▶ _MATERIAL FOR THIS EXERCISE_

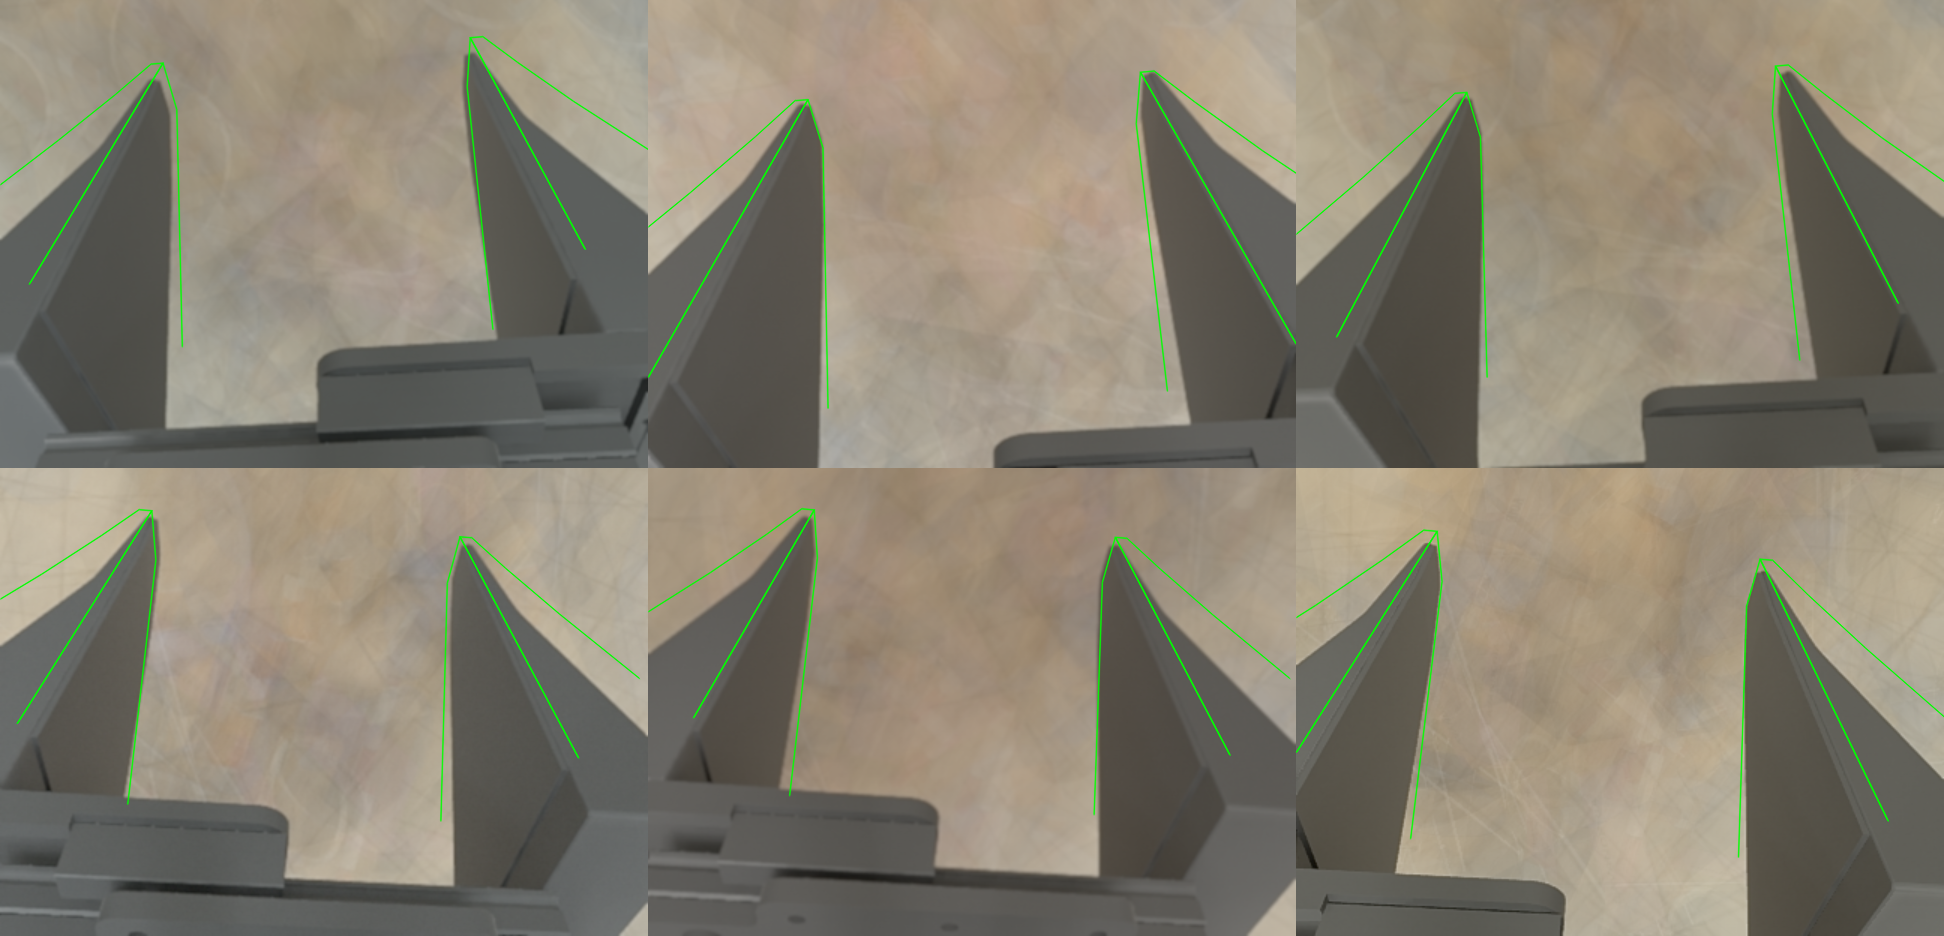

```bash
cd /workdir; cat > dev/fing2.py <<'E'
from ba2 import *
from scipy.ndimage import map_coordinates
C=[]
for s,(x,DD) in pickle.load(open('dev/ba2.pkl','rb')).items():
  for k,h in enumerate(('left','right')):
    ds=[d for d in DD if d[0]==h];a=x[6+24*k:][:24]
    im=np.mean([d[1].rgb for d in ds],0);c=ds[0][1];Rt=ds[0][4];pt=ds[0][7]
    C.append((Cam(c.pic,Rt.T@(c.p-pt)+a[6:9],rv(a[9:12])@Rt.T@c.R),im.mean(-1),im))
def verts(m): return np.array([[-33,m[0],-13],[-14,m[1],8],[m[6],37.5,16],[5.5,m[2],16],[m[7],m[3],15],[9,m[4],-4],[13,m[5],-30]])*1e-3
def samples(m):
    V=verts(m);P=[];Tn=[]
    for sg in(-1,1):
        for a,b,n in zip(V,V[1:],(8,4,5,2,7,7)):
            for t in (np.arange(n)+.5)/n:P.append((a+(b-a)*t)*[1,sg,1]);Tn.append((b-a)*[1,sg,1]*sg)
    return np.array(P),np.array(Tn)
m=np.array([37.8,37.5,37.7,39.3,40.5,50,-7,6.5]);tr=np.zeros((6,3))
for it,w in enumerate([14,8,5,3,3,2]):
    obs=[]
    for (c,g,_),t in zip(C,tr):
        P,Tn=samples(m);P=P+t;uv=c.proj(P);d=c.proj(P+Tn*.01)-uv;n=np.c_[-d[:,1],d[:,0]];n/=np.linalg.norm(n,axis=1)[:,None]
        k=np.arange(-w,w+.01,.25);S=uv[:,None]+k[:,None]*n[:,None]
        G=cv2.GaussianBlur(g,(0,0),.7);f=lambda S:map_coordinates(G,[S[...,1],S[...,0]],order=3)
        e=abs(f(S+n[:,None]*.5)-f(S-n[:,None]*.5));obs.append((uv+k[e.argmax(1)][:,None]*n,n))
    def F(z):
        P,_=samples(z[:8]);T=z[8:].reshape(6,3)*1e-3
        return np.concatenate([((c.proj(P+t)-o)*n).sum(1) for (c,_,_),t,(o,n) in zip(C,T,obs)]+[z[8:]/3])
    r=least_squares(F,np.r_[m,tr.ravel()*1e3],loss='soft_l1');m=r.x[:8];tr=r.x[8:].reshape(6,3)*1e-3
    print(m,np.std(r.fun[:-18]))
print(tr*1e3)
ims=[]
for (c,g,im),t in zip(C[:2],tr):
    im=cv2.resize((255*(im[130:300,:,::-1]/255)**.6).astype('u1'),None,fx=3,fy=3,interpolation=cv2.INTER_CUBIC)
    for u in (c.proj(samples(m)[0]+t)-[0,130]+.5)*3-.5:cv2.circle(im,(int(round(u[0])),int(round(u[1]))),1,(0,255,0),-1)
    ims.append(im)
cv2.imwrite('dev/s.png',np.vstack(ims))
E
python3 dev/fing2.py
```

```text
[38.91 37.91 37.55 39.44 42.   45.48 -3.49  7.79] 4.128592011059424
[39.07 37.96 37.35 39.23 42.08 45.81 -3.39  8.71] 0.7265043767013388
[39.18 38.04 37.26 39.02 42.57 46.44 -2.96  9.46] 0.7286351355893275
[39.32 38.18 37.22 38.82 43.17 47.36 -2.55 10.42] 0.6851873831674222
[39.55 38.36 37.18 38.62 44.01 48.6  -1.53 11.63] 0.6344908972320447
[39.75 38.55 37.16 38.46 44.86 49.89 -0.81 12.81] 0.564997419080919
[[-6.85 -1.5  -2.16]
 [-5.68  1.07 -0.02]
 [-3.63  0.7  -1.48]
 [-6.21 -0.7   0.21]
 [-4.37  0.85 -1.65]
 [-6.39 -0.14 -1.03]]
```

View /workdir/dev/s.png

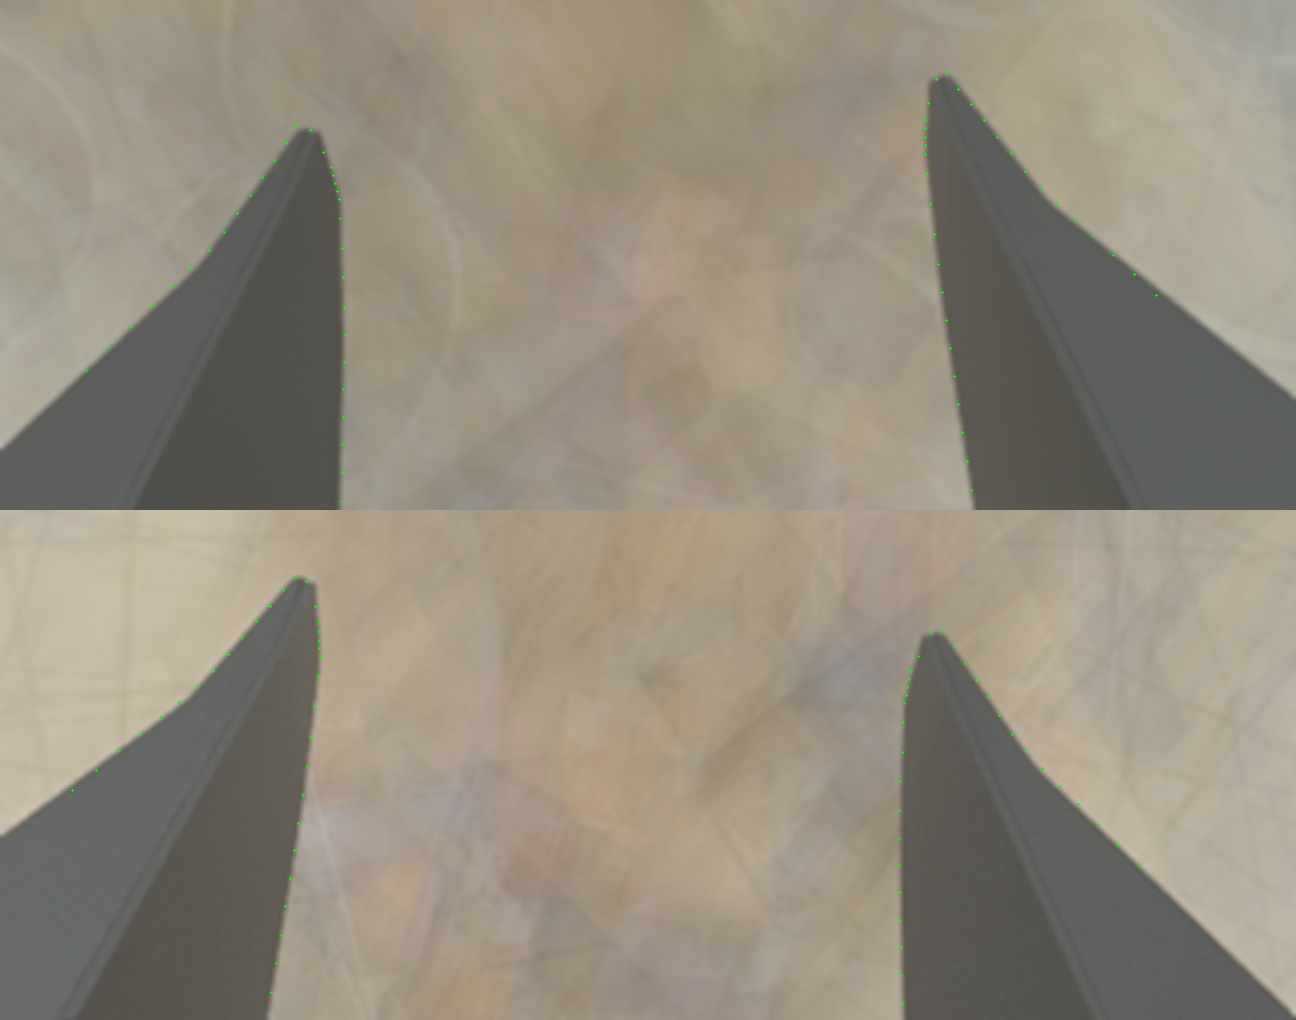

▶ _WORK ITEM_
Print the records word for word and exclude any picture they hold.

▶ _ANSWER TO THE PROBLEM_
```bash
cd /workdir; cat > dev/fing2.py <<'E'
from ba2 import *
from scipy.ndimage import map_coordinates
C=[]
for s,(x,DD) in pickle.load(open('dev/ba2.pkl','rb')).items():
  for k,h in enumerate(('left','right')):
    ds=[d for d in DD if d[0]==h];a=x[6+24*k:][:24]
    im=np.mean([d[1].rgb for d in ds],0);c=ds[0][1];Rt=ds[0][4];pt=ds[0][7]
    C.append((Cam(c.pic,Rt.T@(c.p-pt)+a[6:9],rv(a[9:12])@Rt.T@c.R),im.mean(-1),im))
def verts(m): return np.array([[-33,m[0],-13],[-14,m[1],8],[m[6],37.5,16],[5.5,m[2],16],[m[7],m[3],15],[9,m[4],-4],[13,m[5],-30]])*1e-3
def samples(m):
    V=verts(m);P=[];Tn=[]
    for sg in(-1,1):
        for a,b,n in zip(V,V[1:],(8,4,5,2,7,7)):
            for t in (np.arange(n)+.5)/n:P.append((a+(b-a)*t)*[1,sg,1]);Tn.append((b-a)*[1,sg,1]*sg)
    return np.array(P),np.array(Tn)
m=np.array([37.8,37.5,37.7,39.3,40.5,50,-7,6.5]);tr=np.zeros((6,3))
for it,w in enumerate([14,8,5,3,3,2]):
    obs=[]
    for (c,g,_),t in zip(C,tr):
        P,Tn=samples(m);P=P+t;uv=c.proj(P);d=c.proj(P+Tn*.01)-uv;n=np.c_[-d[:,1],d[:,0]];n/=np.linalg.norm(n,axis=1)[:,None]
        k=np.arange(-w,w+.01,.25);S=uv[:,None]+k[:,None]*n[:,None]
        G=cv2.GaussianBlur(g,(0,0),.7);f=lambda S:map_coordinates(G,[S[...,1],S[...,0]],order=3)
        e=abs(f(S+n[:,None]*.5)-f(S-n[:,None]*.5));obs.append((uv+k[e.argmax(1)][:,None]*n,n))
    def F(z):
        P,_=samples(z[:8]);T=z[8:].reshape(6,3)*1e-3
        return np.concatenate([((c.proj(P+t)-o)*n).sum(1) for (c,_,_),t,(o,n) in zip(C,T,obs)]+[z[8:]/3])
    r=least_squares(F,np.r_[m,tr.ravel()*1e3],loss='soft_l1');m=r.x[:8];tr=r.x[8:].reshape(6,3)*1e-3
    print(m,np.std(r.fun[:-18]))
print(tr*1e3)
ims=[]
for (c,g,im),t in zip(C[:2],tr):
    im=cv2.resize((255*(im[130:300,:,::-1]/255)**.6).astype('u1'),None,fx=3,fy=3,interpolation=cv2.INTER_CUBIC)
    for u in (c.proj(samples(m)[0]+t)-[0,130]+.5)*3-.5:cv2.circle(im,(int(round(u[0])),int(round(u[1]))),1,(0,255,0),-1)
    ims.append(im)
cv2.imwrite('dev/s.png',np.vstack(ims))
E
python3 dev/fing2.py
```

```text
[38.91 37.91 37.55 39.44 42.   45.48 -3.49  7.79] 4.128592011059424
[39.07 37.96 37.35 39.23 42.08 45.81 -3.39  8.71] 0.7265043767013388
[39.18 38.04 37.26 39.02 42.57 46.44 -2.96  9.46] 0.7286351355893275
[39.32 38.18 37.22 38.82 43.17 47.36 -2.55 10.42] 0.6851873831674222
[39.55 38.36 37.18 38.62 44.01 48.6  -1.53 11.63] 0.6344908972320447
[39.75 38.55 37.16 38.46 44.86 49.89 -0.81 12.81] 0.564997419080919
[[-6.85 -1.5  -2.16]
 [-5.68  1.07 -0.02]
 [-3.63  0.7  -1.48]
 [-6.21 -0.7   0.21]
 [-4.37  0.85 -1.65]
 [-6.39 -0.14 -1.03]]
```

View /workdir/dev/s.png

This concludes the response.